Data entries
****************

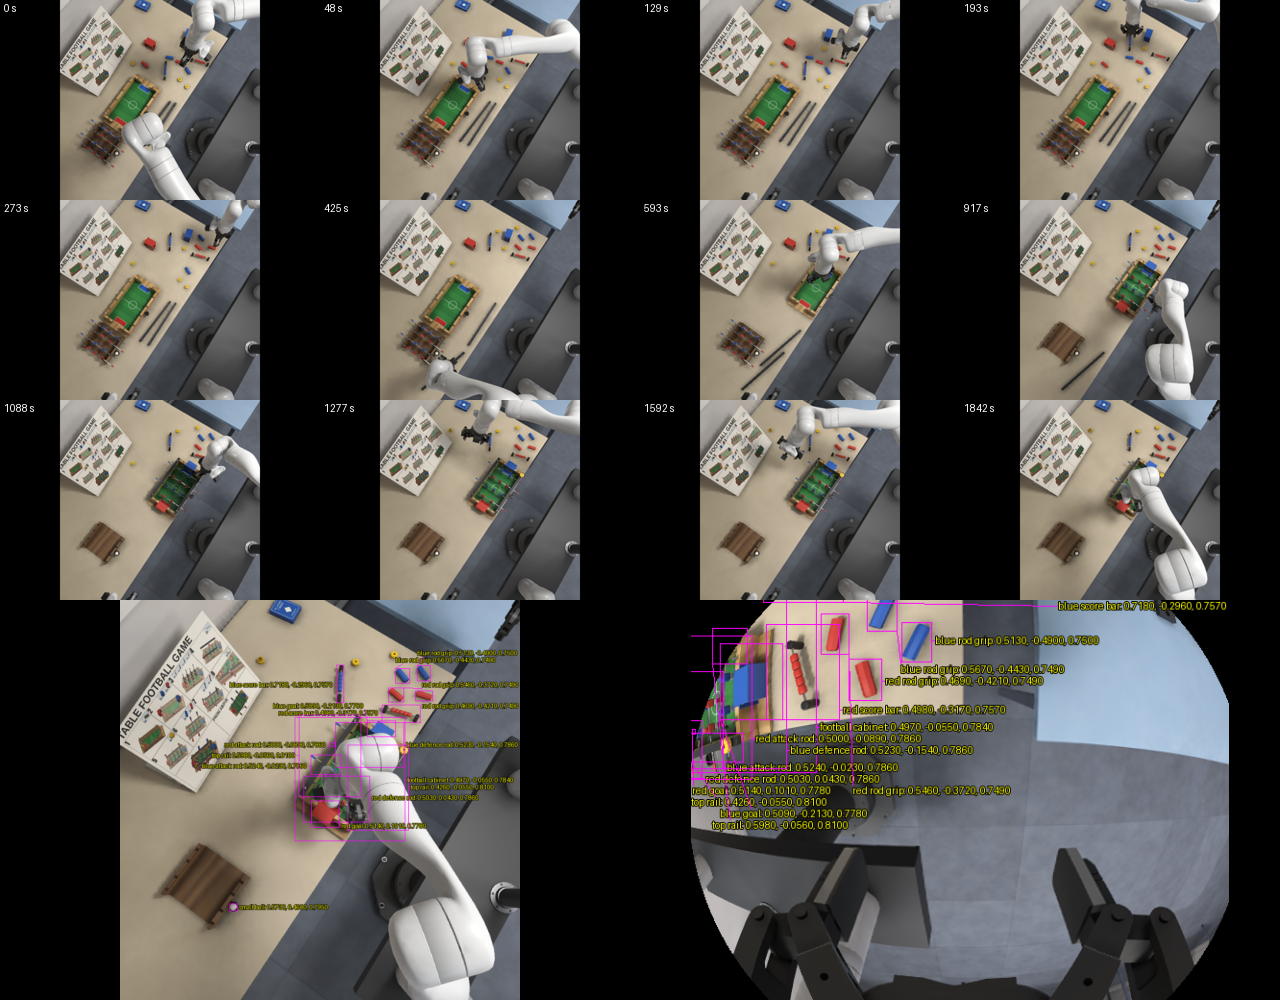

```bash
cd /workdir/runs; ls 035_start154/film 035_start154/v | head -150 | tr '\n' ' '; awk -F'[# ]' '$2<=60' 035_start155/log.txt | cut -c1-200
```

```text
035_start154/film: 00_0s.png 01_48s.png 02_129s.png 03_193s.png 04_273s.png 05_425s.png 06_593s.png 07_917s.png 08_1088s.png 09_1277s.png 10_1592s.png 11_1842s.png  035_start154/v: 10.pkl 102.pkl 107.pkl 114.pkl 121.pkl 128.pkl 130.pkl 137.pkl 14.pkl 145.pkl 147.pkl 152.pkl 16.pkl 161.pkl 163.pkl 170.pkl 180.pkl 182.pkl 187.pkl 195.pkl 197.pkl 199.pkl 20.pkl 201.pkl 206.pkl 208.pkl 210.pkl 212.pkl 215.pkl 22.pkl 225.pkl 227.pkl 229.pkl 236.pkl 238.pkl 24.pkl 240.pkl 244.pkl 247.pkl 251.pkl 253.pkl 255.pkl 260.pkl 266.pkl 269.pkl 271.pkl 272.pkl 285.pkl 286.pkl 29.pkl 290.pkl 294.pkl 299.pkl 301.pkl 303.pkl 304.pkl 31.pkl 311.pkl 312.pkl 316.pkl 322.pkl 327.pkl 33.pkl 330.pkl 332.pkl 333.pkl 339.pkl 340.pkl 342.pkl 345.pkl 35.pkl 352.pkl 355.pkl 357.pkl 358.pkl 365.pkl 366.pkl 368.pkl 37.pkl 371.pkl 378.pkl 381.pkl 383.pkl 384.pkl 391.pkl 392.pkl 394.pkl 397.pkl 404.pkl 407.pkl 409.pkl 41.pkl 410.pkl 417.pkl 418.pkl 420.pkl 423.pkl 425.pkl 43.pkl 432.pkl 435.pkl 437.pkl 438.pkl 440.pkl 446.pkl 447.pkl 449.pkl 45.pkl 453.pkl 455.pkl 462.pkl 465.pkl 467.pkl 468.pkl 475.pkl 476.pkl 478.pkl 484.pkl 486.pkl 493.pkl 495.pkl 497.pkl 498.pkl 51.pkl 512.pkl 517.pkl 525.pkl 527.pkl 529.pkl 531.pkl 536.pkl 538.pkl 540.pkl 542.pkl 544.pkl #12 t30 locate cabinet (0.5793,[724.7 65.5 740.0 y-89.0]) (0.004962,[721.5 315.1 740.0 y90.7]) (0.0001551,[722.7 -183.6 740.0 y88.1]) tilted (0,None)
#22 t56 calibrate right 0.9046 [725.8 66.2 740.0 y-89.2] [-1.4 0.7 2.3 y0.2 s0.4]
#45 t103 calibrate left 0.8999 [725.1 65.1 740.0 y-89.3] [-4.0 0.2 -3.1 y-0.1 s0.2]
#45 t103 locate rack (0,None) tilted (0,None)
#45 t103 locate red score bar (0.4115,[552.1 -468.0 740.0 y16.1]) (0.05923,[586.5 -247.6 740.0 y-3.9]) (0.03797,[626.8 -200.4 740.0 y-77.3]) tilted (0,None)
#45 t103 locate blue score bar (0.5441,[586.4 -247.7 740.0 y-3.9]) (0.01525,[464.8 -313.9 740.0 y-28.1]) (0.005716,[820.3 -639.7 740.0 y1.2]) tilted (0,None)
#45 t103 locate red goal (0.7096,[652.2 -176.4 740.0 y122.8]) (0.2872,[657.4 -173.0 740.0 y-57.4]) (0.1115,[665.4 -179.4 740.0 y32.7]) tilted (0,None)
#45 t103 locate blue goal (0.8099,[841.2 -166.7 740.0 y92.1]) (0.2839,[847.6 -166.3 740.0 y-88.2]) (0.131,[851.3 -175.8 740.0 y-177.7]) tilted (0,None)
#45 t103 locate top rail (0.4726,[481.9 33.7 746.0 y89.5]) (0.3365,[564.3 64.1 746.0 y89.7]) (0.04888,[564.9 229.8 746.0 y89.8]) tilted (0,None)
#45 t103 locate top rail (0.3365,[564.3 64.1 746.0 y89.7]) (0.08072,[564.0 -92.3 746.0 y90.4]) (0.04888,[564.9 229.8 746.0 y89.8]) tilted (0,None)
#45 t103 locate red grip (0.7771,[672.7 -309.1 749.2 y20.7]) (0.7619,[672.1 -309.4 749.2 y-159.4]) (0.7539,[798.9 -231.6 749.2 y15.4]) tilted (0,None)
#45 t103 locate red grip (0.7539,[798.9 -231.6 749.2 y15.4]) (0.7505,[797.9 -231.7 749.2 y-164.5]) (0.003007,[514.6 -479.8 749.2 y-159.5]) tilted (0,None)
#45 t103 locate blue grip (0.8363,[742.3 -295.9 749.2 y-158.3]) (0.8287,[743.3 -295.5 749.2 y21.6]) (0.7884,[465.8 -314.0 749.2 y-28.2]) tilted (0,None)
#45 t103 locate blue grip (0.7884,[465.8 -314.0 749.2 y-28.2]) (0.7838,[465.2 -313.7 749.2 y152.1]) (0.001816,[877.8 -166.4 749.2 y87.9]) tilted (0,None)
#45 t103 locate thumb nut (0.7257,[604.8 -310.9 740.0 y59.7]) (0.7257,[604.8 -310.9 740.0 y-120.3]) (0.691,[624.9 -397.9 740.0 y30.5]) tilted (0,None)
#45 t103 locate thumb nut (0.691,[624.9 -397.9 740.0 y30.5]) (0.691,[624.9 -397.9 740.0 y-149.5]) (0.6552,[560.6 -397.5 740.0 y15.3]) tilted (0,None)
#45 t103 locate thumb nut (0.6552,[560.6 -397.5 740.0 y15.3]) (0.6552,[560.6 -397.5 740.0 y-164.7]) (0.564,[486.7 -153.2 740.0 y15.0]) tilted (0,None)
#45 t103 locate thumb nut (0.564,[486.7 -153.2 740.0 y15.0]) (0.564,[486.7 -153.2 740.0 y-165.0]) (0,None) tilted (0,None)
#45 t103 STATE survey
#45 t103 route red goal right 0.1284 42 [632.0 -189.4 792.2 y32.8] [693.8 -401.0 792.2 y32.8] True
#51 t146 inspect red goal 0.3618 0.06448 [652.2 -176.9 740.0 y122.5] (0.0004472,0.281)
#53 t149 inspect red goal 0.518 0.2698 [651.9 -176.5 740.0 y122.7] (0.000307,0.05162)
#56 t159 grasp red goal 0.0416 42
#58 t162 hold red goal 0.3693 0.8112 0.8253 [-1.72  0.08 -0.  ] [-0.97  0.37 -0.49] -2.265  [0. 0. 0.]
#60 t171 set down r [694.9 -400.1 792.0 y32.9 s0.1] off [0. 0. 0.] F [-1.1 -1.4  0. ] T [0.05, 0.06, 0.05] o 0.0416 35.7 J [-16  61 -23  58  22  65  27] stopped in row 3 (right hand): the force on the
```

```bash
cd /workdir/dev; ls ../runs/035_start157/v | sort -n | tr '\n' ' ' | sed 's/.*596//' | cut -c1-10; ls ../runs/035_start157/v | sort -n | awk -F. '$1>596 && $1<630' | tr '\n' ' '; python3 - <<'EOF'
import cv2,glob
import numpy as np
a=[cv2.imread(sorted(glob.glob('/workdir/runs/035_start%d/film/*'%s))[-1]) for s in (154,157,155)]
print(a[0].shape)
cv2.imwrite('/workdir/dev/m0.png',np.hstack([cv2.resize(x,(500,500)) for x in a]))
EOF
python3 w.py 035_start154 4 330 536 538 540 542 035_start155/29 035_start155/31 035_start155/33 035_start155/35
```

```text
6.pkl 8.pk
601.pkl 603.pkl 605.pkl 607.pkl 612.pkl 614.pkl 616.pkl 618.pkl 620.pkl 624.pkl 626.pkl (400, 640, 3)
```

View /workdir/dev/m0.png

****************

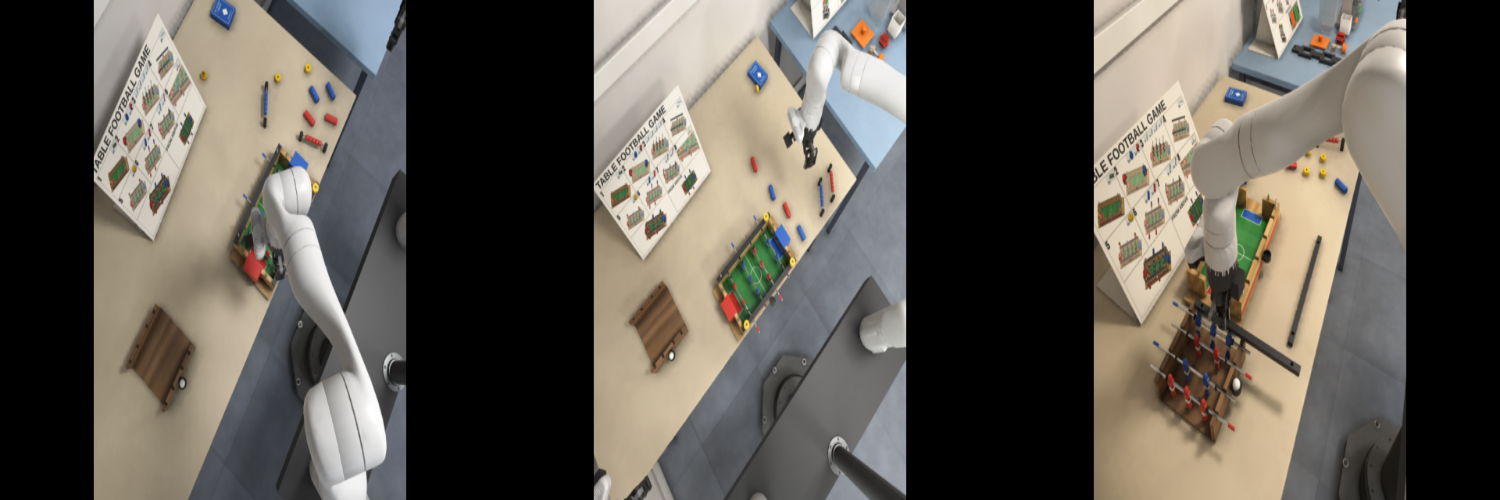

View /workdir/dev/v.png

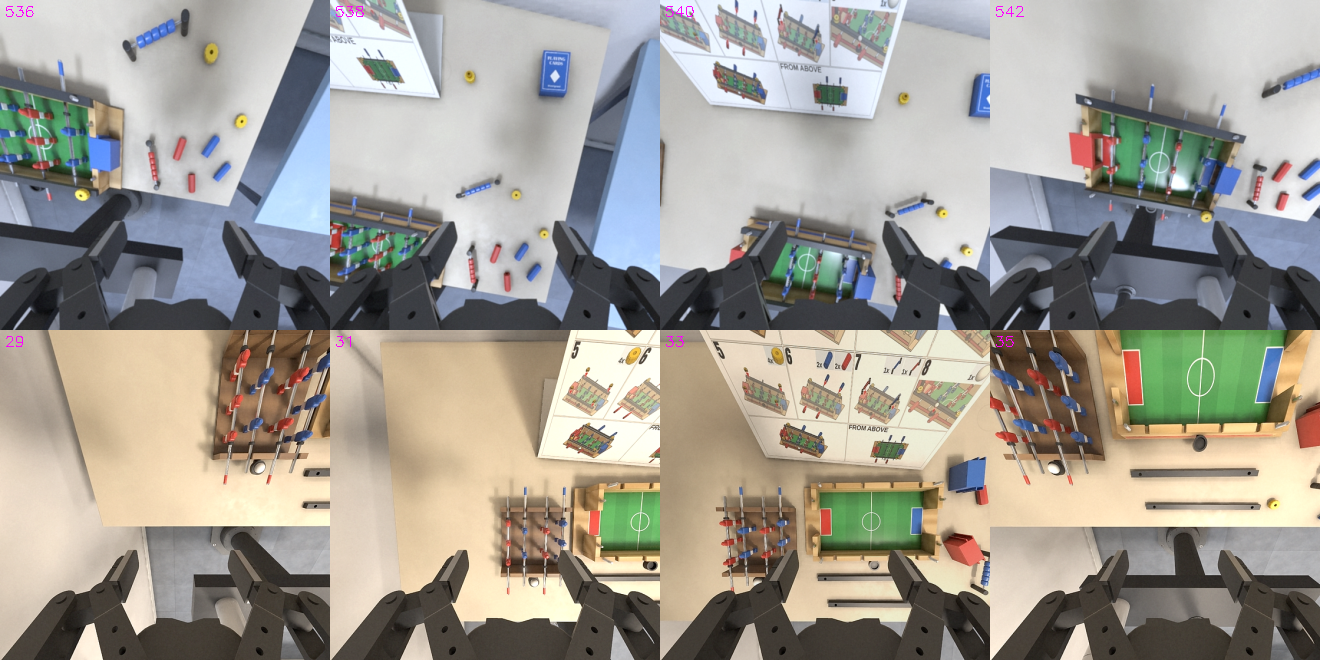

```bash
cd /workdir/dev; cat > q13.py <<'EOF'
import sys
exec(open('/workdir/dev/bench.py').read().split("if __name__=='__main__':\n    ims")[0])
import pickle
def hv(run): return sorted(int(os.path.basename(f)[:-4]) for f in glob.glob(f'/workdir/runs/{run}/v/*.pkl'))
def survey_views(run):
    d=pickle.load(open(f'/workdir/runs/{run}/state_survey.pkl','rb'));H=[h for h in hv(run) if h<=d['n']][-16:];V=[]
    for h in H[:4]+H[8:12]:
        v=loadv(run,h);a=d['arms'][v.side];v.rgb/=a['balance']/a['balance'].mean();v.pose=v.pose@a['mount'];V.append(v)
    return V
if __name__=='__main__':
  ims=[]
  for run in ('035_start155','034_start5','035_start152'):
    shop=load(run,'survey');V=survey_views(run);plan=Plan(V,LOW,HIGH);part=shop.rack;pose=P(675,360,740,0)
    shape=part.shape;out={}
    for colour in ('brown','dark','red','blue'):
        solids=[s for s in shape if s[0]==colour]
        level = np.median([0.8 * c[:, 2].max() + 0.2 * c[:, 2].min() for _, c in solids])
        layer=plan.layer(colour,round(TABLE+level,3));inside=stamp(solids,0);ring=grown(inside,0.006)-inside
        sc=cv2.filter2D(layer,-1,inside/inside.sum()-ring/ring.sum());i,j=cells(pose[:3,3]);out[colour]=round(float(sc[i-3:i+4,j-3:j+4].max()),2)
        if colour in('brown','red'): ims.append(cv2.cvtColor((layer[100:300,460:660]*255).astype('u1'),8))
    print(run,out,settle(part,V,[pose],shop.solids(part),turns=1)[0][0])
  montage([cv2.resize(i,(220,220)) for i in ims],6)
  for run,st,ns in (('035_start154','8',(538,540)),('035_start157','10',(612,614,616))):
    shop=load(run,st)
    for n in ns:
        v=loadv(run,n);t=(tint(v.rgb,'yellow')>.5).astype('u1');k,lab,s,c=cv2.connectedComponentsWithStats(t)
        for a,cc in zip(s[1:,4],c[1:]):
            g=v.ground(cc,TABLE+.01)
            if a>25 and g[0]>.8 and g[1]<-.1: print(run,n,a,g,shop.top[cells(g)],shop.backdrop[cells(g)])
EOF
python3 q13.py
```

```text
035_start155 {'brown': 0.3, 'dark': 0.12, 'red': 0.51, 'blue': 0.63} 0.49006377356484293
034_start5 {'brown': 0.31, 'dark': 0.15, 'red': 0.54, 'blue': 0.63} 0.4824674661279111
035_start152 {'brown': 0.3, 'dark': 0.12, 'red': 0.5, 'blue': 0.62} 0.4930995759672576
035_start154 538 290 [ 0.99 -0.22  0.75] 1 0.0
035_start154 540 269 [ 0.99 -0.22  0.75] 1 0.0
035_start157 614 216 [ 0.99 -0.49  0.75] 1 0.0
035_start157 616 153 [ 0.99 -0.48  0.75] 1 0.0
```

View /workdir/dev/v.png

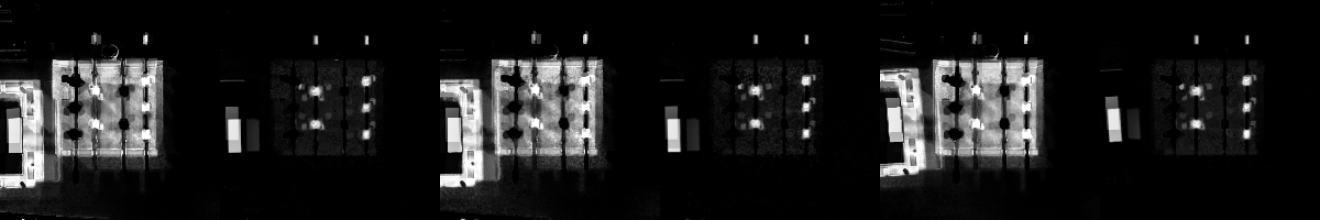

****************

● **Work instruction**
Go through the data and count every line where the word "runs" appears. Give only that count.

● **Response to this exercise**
5